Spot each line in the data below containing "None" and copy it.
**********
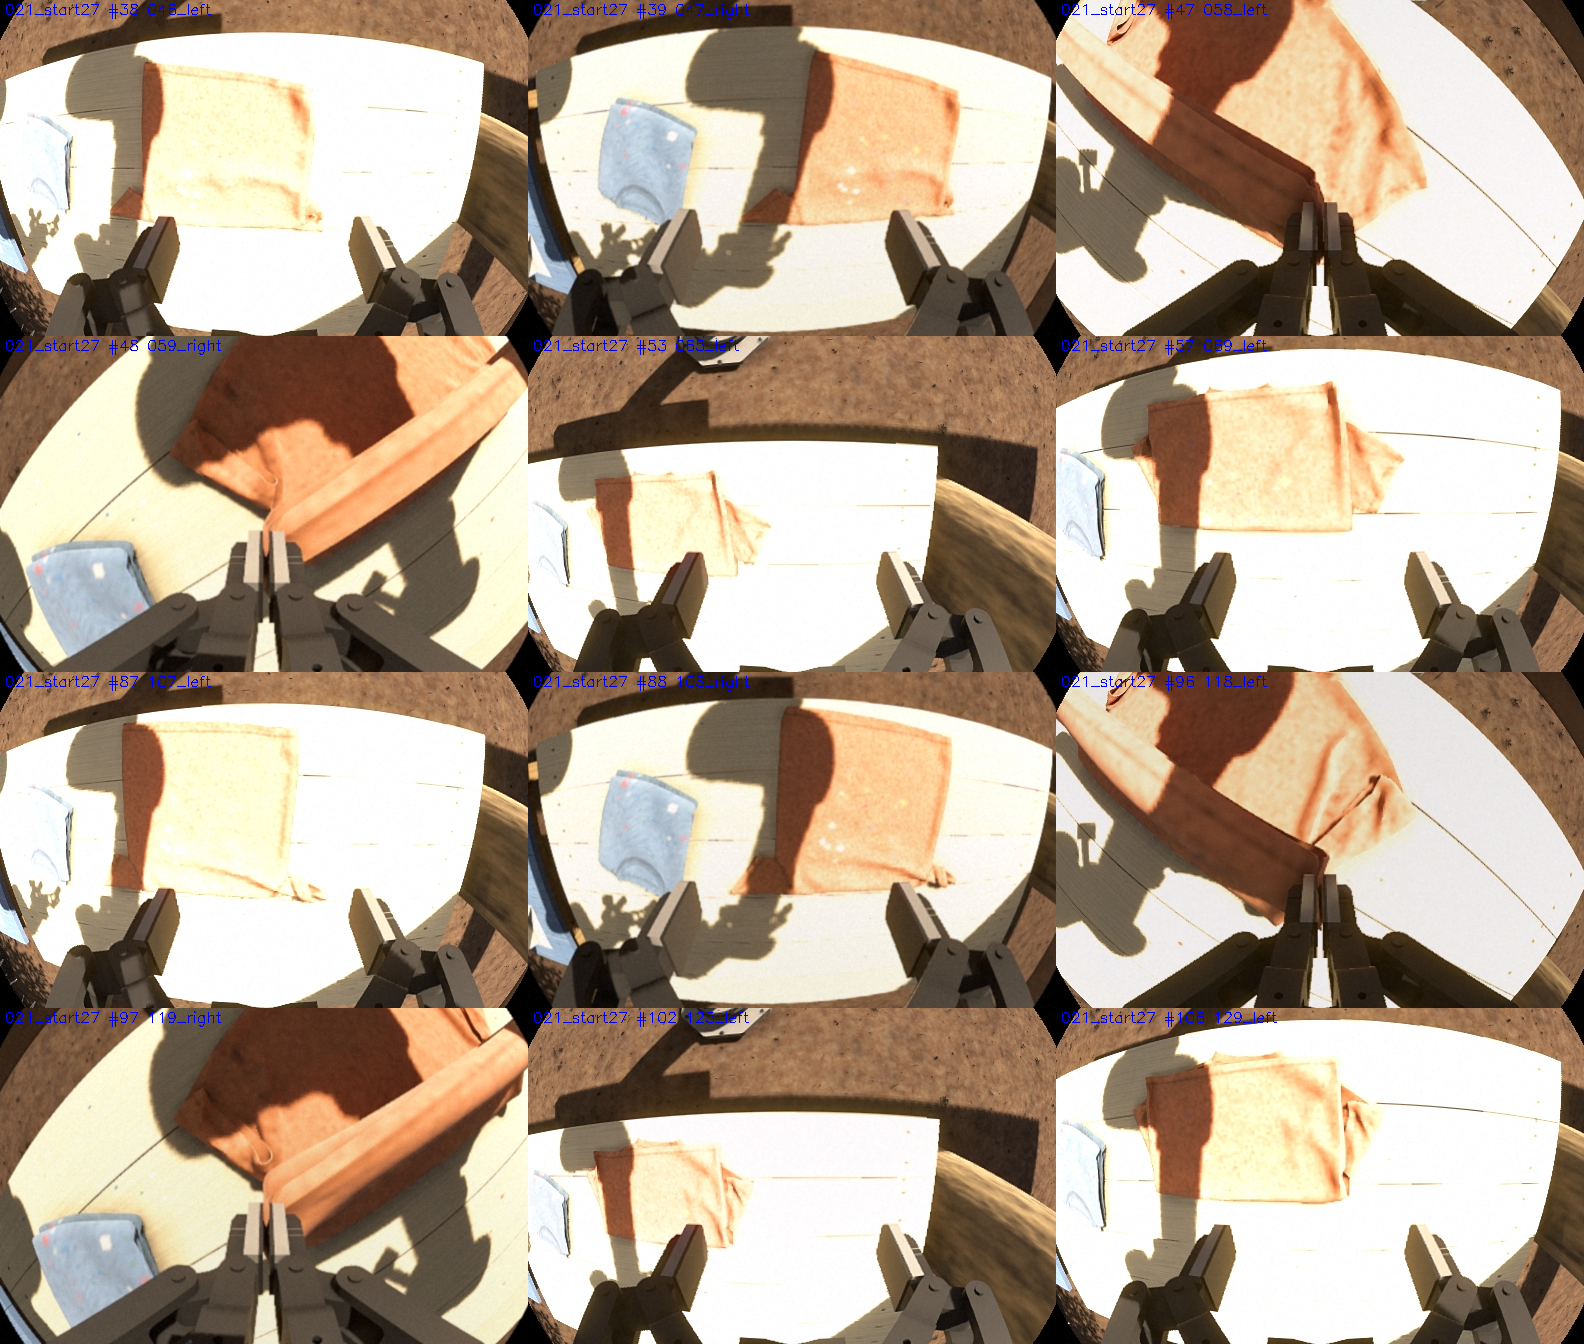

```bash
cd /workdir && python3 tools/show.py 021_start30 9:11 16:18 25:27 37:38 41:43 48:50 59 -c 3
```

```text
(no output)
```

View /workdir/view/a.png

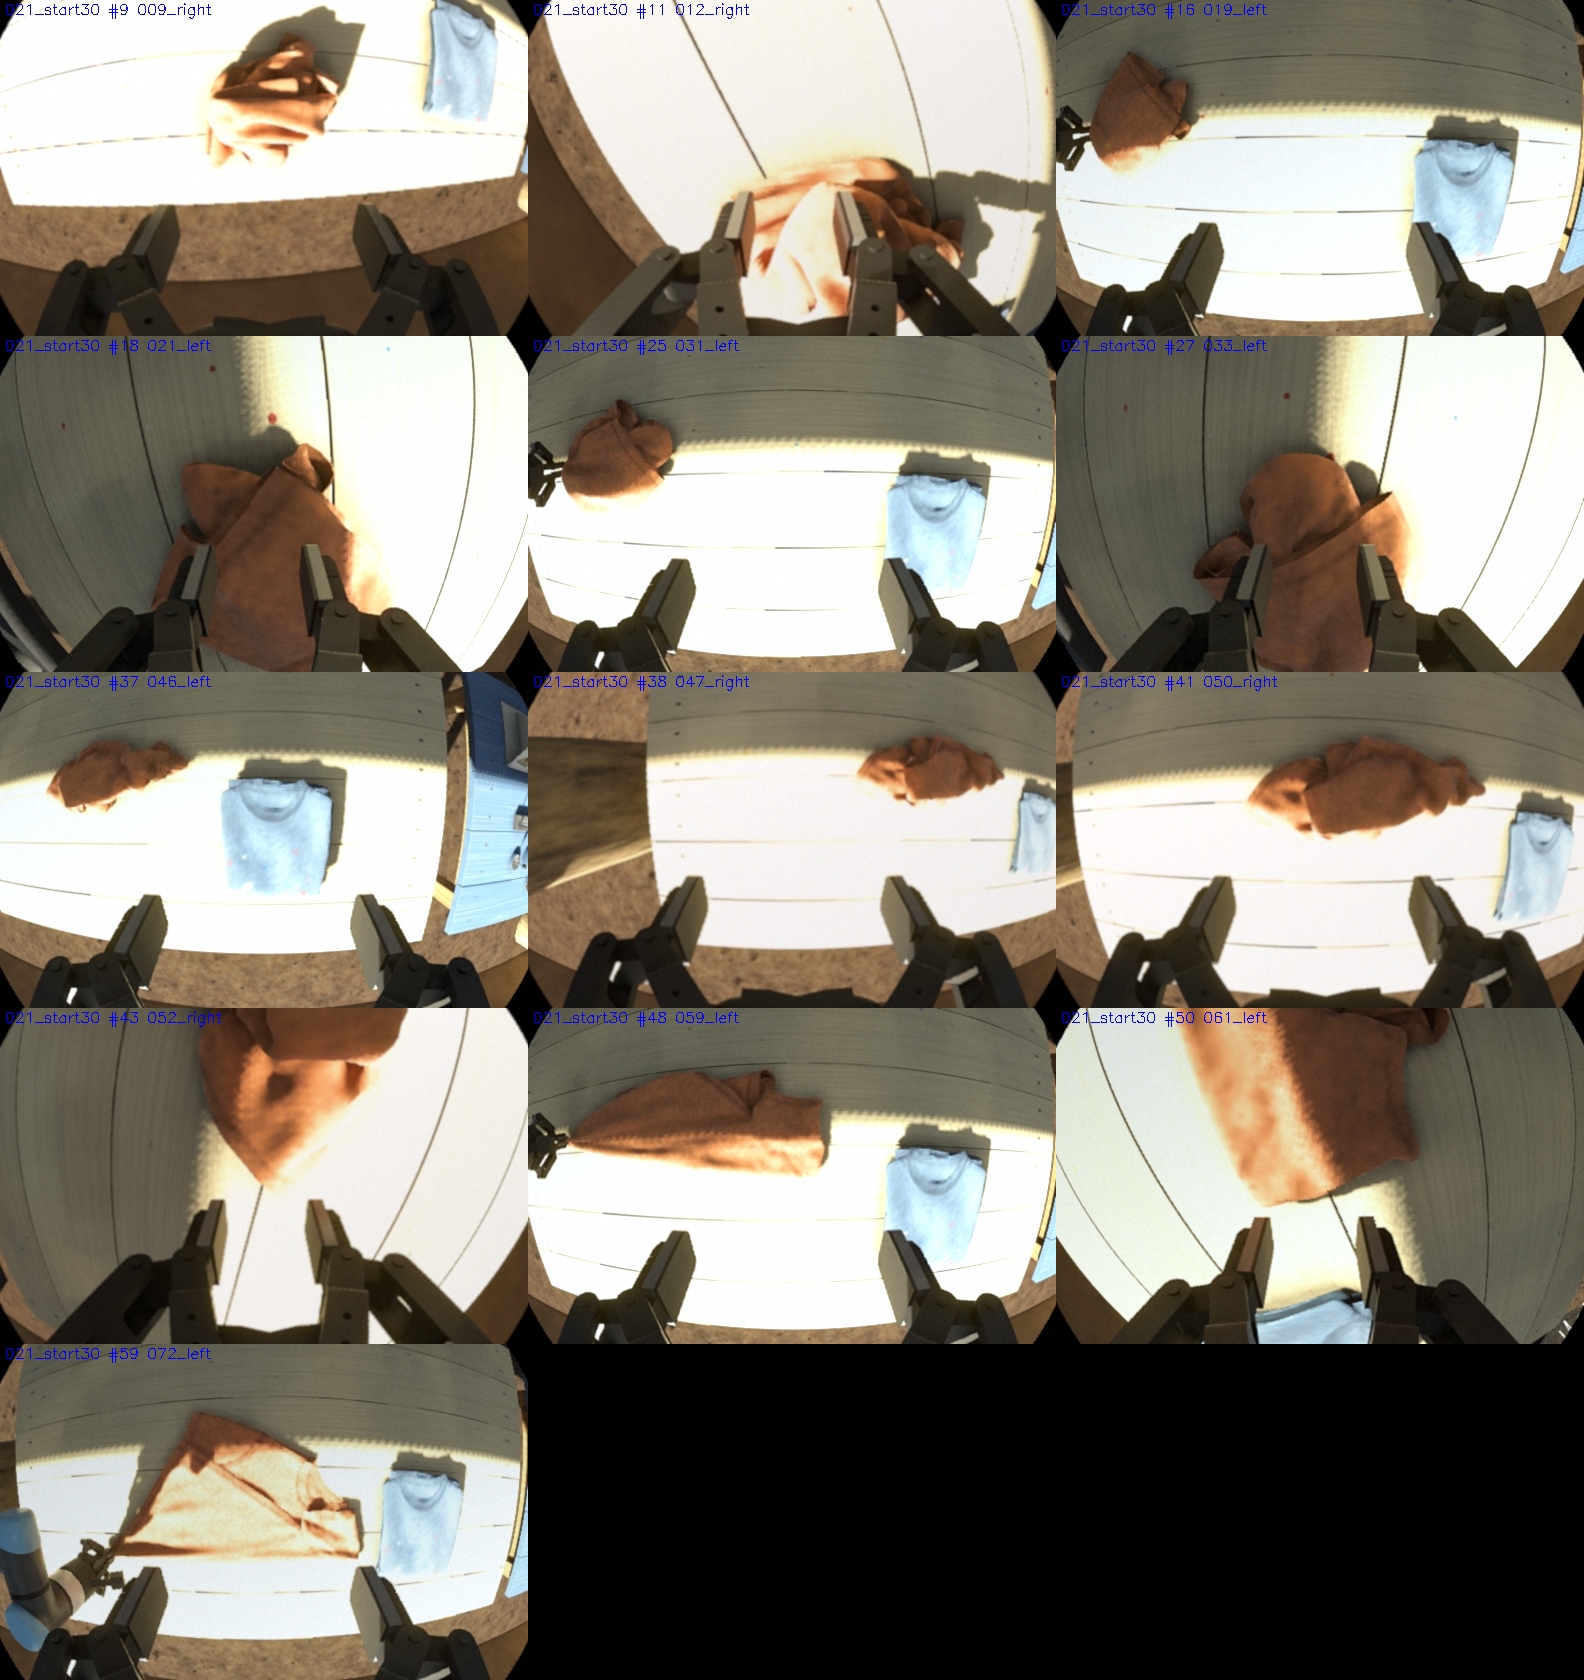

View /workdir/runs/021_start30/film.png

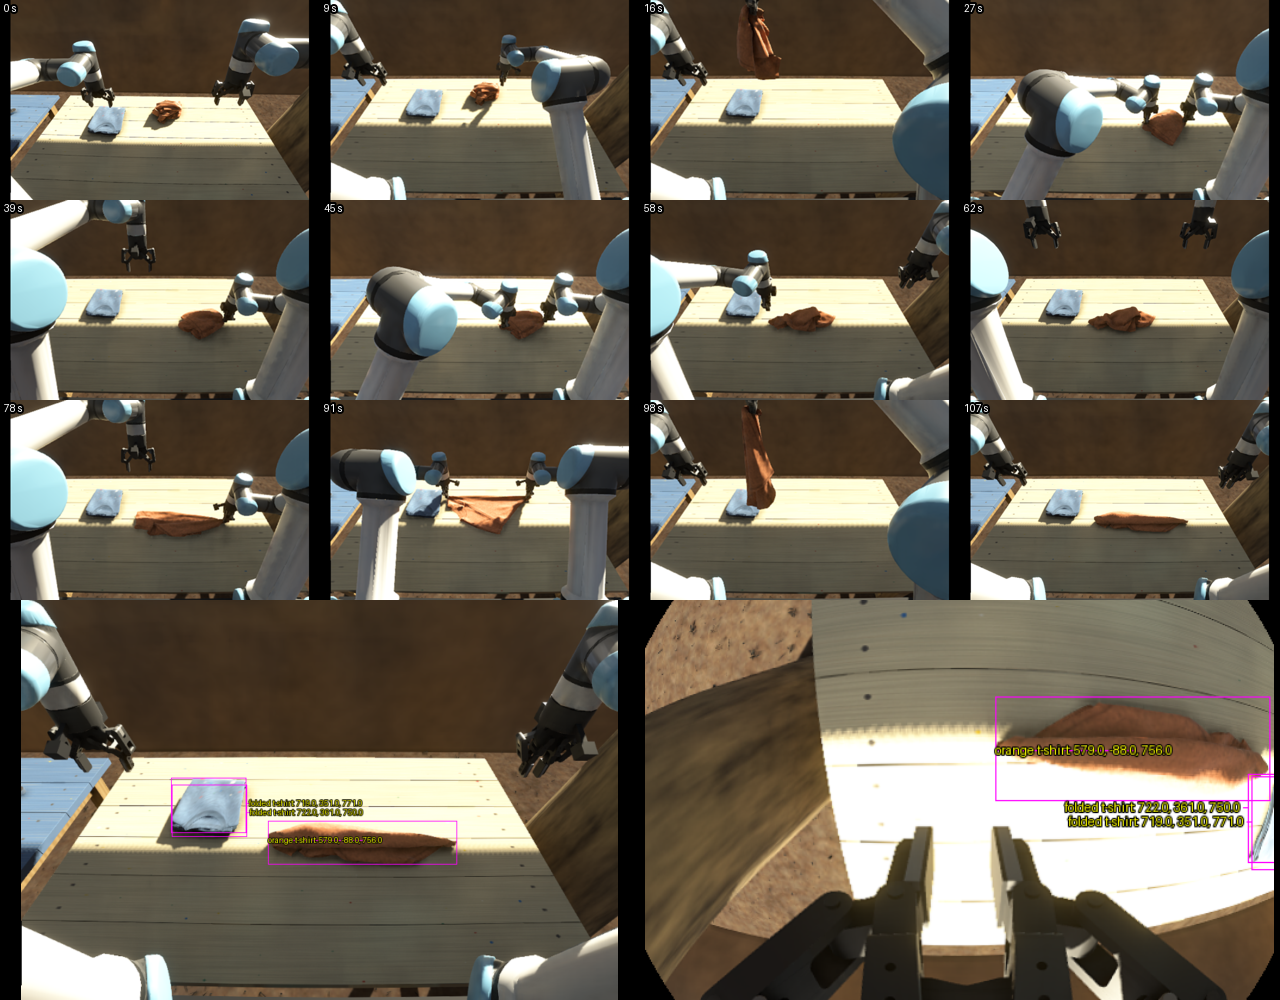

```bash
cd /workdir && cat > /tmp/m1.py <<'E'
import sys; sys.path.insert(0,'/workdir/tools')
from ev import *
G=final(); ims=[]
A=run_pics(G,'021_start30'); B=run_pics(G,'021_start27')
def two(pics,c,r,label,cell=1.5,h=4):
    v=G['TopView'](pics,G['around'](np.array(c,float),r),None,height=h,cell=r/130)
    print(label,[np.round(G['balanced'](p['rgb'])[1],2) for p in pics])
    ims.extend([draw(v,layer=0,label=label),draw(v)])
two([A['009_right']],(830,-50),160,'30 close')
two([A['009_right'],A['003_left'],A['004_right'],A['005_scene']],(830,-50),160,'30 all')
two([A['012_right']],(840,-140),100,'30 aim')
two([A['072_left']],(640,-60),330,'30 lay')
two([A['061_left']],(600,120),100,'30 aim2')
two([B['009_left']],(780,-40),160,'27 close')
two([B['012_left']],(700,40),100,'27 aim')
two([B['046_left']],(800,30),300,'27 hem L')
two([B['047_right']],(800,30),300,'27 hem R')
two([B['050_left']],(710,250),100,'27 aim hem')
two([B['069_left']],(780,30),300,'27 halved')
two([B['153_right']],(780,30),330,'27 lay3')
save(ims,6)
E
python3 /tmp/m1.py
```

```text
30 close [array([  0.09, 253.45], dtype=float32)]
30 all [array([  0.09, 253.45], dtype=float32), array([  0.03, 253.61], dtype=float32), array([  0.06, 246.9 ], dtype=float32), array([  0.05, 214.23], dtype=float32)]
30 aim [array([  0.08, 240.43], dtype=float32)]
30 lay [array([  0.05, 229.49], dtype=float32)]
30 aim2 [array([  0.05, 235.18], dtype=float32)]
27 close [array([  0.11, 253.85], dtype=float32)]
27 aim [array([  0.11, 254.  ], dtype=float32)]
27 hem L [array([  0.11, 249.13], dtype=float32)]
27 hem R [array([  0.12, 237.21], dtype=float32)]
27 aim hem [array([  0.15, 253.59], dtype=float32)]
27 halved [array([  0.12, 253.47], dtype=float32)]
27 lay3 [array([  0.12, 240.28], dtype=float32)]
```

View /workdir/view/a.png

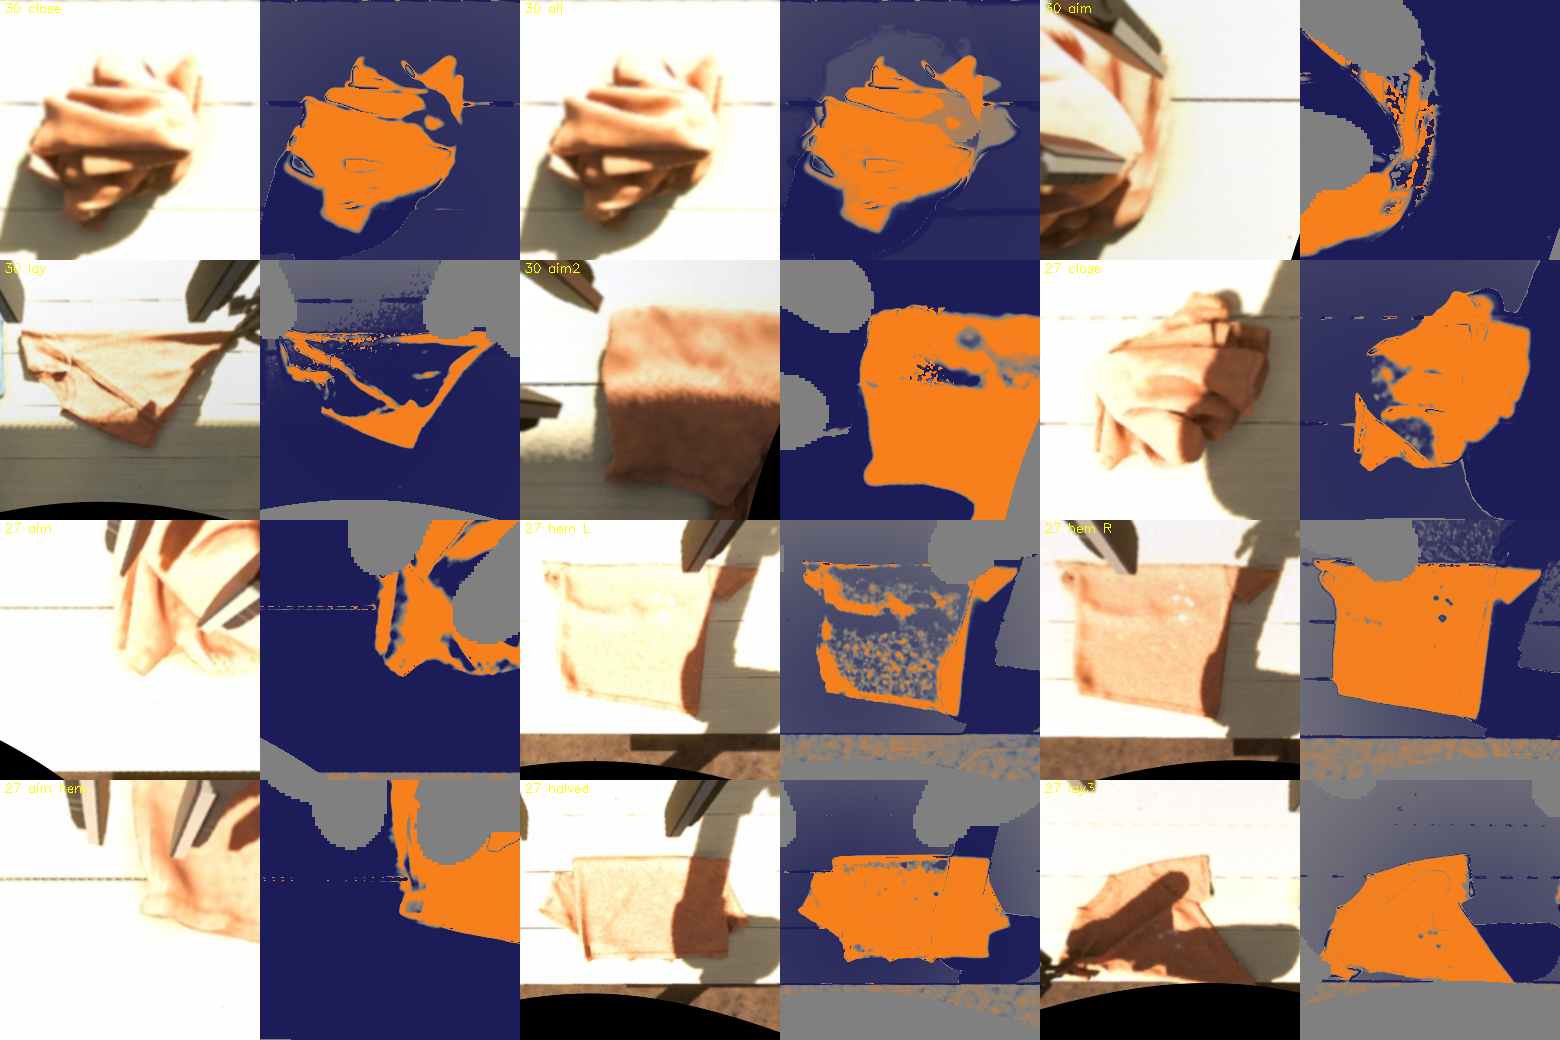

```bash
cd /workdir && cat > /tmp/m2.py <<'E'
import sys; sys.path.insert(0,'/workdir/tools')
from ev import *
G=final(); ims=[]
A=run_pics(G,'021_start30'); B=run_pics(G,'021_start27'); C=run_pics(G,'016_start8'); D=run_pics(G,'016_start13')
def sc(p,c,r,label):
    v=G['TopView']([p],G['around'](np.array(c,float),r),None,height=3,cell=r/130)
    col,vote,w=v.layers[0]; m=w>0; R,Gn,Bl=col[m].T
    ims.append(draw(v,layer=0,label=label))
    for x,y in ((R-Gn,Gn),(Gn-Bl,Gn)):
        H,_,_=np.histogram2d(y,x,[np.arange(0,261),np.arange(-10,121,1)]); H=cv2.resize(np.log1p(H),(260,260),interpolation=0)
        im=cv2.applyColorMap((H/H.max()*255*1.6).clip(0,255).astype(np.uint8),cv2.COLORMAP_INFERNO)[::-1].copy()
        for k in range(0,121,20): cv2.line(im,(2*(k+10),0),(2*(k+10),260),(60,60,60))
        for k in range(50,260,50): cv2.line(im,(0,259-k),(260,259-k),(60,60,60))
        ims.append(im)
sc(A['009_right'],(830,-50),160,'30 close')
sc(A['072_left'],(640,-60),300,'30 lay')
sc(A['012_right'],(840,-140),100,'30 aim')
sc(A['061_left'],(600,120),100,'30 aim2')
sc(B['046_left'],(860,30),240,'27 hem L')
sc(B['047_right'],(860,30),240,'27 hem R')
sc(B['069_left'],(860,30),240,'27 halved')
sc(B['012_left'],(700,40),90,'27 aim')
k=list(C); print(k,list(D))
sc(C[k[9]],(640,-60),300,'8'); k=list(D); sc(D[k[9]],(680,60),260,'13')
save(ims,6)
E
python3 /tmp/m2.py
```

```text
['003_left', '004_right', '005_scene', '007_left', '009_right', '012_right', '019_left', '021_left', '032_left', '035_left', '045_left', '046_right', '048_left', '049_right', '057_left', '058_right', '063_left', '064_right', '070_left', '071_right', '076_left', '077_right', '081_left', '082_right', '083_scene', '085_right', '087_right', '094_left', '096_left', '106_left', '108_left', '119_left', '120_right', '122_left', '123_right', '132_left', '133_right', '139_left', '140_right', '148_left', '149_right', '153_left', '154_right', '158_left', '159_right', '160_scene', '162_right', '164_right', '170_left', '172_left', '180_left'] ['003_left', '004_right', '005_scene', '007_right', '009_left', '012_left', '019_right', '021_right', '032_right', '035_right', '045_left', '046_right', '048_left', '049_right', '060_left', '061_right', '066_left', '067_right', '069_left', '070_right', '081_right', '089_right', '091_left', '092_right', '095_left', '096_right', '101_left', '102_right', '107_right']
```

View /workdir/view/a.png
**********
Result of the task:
    v=G['TopView'](pics,G['around'](np.array(c,float),r),None,height=h,cell=r/130)
    v=G['TopView']([p],G['around'](np.array(c,float),r),None,height=3,cell=r/130)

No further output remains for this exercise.